Também foi realizada a entrega de títulos de regularização fundiária à
comunidade quilombola Ostras, no município de Eldorado, com os documentos sendo
recebidos por Lauro Pedroso de Moraes, presidente da Associação dos
Remanescentes de Quilombos
do Bairro Ostras, em nome das famílias beneficiadas. Com essa etapa, o Bairro
Ostras se torna o 12º quilombo titulado no Estado, completando a titulação de
uma área que já havia sido parcialmente regularizada. A comunidade é formada
por 17
famílias e ocupa uma área total de 238 hectares, garantindo segurança
jurídica, reconhecimento territorial e fortalecimento dos direitos históricos
da população quilombola.
Títulos que transformam vidas
A entrega de cada título representa mais do que um processo administrativo,
pois traz segurança jurídica ao produtor rural.
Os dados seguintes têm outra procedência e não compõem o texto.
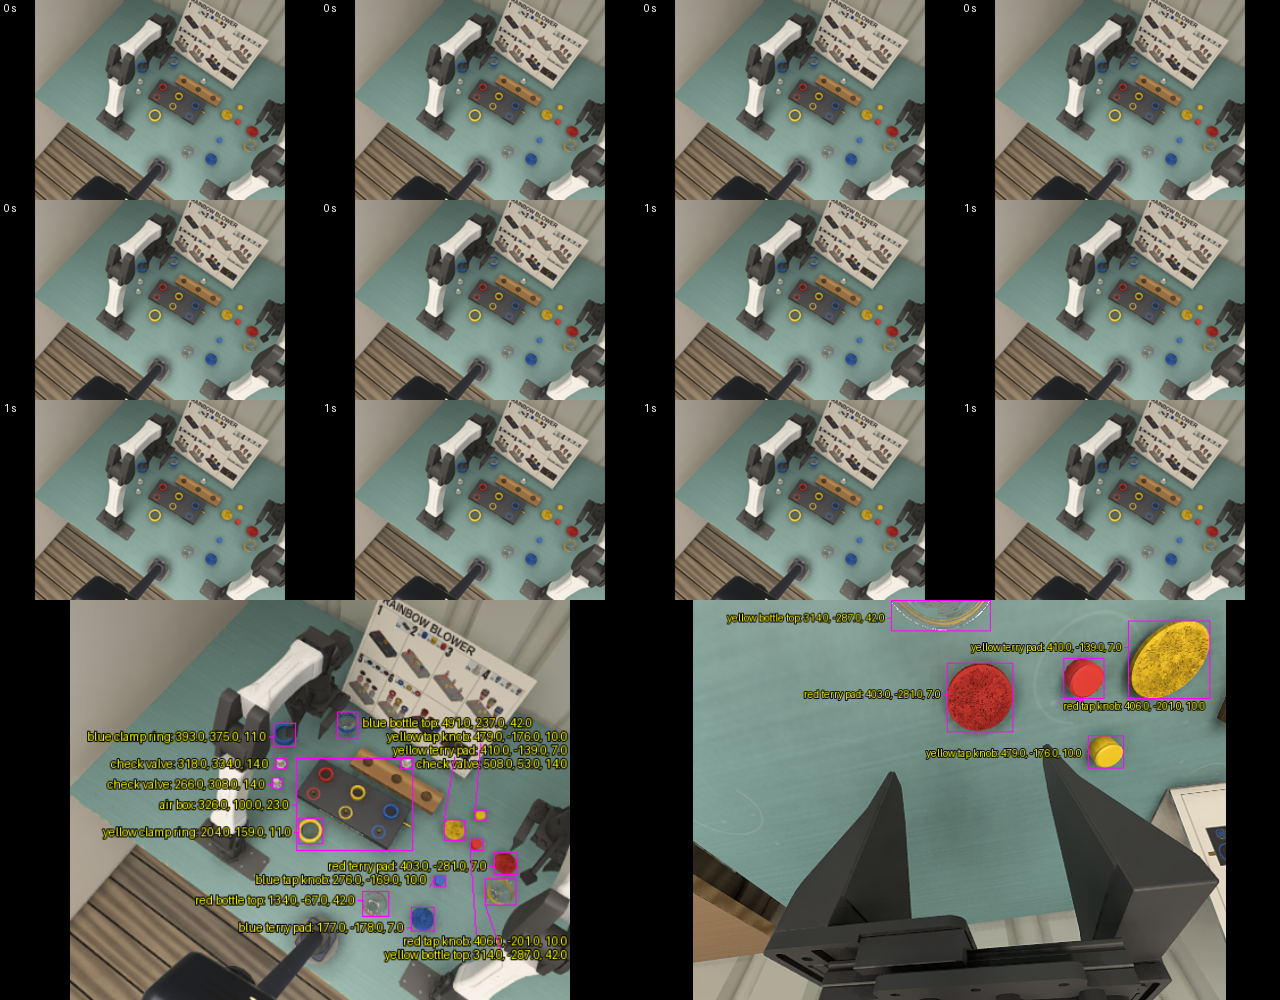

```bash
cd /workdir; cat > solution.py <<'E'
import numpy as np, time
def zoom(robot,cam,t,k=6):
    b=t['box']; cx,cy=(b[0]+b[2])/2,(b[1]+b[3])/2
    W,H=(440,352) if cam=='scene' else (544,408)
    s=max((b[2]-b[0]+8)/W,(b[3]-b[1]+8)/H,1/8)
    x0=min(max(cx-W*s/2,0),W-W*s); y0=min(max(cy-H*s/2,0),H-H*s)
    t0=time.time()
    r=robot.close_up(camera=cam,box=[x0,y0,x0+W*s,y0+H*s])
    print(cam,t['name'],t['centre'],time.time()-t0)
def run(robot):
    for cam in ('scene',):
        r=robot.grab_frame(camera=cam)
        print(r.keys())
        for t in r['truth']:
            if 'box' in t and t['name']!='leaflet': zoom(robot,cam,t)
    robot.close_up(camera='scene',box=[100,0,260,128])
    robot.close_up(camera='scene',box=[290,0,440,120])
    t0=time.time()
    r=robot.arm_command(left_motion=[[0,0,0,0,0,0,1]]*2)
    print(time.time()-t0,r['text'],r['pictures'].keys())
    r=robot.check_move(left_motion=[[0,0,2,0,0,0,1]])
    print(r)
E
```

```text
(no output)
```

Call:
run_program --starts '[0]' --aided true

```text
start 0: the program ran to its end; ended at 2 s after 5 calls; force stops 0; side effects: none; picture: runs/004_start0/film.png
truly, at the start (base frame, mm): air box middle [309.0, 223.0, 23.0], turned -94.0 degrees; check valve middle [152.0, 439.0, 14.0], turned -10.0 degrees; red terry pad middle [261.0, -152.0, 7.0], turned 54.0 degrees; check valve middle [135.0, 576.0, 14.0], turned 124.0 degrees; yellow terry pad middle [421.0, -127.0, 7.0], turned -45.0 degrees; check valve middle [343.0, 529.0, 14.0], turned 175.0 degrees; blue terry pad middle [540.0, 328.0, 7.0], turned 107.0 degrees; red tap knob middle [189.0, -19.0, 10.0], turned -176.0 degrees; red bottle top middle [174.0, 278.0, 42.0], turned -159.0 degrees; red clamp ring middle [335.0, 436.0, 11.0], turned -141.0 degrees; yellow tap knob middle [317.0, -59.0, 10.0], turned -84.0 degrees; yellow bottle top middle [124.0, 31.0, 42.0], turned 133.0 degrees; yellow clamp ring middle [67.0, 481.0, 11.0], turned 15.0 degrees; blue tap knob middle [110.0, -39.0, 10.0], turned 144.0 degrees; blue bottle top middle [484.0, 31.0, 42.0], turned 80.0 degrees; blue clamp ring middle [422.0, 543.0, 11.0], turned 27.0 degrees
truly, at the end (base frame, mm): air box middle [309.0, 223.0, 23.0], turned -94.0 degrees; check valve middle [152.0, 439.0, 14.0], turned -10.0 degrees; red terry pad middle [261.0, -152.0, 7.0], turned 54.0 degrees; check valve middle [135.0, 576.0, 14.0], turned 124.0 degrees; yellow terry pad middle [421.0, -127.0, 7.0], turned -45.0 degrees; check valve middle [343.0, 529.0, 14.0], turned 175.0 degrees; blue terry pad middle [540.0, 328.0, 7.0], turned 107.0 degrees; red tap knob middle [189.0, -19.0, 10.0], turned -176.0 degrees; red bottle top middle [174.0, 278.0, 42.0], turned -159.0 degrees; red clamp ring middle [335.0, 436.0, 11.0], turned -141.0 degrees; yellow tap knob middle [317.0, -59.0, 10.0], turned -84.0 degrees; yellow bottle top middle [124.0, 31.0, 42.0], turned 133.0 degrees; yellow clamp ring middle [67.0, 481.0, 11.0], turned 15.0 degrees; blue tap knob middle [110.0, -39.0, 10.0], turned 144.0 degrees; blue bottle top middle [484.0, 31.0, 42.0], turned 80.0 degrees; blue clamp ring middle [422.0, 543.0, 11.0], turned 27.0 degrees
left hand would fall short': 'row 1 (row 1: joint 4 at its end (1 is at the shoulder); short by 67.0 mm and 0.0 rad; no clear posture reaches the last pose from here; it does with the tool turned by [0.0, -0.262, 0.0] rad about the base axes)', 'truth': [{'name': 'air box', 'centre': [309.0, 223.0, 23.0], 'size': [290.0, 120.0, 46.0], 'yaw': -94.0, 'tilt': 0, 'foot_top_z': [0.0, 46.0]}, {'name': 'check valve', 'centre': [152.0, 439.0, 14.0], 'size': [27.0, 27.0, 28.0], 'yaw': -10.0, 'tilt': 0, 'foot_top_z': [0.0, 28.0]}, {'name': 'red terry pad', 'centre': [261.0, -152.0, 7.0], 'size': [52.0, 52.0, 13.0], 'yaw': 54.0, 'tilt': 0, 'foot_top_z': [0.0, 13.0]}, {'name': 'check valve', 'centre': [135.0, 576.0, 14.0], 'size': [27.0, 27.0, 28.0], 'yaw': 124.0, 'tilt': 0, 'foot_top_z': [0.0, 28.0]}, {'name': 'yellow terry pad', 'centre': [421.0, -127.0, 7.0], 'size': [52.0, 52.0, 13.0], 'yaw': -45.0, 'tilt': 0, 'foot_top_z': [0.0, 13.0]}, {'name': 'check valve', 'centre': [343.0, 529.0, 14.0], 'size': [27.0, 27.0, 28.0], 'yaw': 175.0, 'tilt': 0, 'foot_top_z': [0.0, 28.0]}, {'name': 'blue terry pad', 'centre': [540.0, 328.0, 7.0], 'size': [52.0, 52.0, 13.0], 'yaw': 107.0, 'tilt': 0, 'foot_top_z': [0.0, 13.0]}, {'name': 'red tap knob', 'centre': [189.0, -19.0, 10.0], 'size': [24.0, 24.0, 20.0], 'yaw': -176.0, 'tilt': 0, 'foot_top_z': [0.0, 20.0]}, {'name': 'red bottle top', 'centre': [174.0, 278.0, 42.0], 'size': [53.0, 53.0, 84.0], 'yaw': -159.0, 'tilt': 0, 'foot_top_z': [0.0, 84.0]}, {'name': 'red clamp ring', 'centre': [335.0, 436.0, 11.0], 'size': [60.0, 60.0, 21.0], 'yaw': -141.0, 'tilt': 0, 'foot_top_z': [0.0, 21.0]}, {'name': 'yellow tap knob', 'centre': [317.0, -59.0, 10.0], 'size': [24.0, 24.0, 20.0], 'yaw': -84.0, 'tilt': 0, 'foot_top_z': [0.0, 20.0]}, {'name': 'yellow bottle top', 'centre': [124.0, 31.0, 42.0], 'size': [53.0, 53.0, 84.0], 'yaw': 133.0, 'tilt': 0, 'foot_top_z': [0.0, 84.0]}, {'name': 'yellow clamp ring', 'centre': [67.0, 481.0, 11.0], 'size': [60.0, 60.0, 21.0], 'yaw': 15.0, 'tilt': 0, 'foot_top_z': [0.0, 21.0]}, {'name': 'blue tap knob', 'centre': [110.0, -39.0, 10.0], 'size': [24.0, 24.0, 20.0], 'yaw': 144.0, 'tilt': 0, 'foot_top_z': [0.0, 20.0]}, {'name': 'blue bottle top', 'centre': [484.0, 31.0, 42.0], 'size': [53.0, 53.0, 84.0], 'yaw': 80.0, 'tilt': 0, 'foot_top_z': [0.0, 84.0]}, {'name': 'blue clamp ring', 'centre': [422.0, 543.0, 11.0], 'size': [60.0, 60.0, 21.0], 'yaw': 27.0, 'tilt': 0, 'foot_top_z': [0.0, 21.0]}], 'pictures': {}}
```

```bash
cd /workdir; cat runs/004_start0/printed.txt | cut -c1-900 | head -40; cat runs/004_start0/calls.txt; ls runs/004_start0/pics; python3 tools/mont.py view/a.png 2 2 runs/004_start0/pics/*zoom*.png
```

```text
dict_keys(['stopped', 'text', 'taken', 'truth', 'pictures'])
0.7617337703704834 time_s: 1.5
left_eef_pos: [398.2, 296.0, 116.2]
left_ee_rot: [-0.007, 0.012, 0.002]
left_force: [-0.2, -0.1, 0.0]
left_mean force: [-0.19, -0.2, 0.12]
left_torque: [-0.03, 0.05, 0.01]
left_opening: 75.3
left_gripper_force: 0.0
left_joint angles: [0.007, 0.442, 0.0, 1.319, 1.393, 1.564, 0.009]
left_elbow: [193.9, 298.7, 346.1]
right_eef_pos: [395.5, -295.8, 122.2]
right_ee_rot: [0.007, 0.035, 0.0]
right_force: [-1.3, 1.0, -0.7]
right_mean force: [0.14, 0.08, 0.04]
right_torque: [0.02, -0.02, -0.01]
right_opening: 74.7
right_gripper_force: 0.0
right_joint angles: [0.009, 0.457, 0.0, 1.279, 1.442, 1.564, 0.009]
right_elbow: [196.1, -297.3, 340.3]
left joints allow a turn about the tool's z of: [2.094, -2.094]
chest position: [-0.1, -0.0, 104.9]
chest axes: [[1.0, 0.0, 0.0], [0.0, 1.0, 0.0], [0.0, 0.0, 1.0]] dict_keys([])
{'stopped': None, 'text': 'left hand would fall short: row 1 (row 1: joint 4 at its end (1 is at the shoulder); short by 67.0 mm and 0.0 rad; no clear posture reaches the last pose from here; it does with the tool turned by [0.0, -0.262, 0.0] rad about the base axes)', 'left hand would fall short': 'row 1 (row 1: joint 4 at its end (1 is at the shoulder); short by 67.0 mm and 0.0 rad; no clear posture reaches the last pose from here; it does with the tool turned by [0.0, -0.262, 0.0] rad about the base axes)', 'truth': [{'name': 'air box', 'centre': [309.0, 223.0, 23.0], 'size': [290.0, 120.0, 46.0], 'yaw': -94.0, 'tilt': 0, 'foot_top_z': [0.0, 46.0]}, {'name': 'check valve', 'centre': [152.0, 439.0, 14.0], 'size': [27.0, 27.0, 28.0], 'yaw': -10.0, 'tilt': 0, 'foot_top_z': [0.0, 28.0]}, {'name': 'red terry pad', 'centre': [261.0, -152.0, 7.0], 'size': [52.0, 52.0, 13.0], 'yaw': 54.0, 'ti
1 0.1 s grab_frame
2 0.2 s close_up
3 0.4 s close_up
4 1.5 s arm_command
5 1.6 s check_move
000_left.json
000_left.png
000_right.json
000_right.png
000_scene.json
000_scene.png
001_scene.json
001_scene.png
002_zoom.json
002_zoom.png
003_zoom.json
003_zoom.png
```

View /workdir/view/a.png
É o caso de Narciso Pereira
Filho, do assentamento Santa Rita da Serra, em Teodoro Sampaio, no interior
paulista, que relembra
as dificuldades enfrentadas pelos pais quando a terra ainda não tinha
documentação legal.
“Meus pais vieram para cá e ficaram embaixo de um barraco de lona para
adquirir o seu primeiro pedaço de terra e agora nós temos os documentos. Com
isso, temos uma garantia, pois podemos buscar mais recursos para ampliar ainda
mais a nossa
produção”, relatou Narciso.
A entrega de títulos rurais é uma das principais estratégias do Governo de
São Paulo para o fortalecimento da agricultura familiar. Para ampliar esse
alcance, pela primeira vez, um trabalho conjunto com o Programa Casa Paulista,
em parceria com o
Itesp, autorizou o início de obras no município de Marabá Paulista. Ao todo,
serão 42 unidades habitacionais no Assentamento Dom Paulo Evaristo Arns.
“Eu morava com os meus pais, que também eram assentados. Depois que casei,
fui morar com a minha sogra, porque não tínhamos condições de construir uma
casa. Quando pegamos o lote, já pensamos em ter o título. Para a gente, é
gratificante. Ter
este título é um sonho realizado, porque antes vivíamos com medo e agora traz
tranquilidade”, disse o produtor Marco Antônio.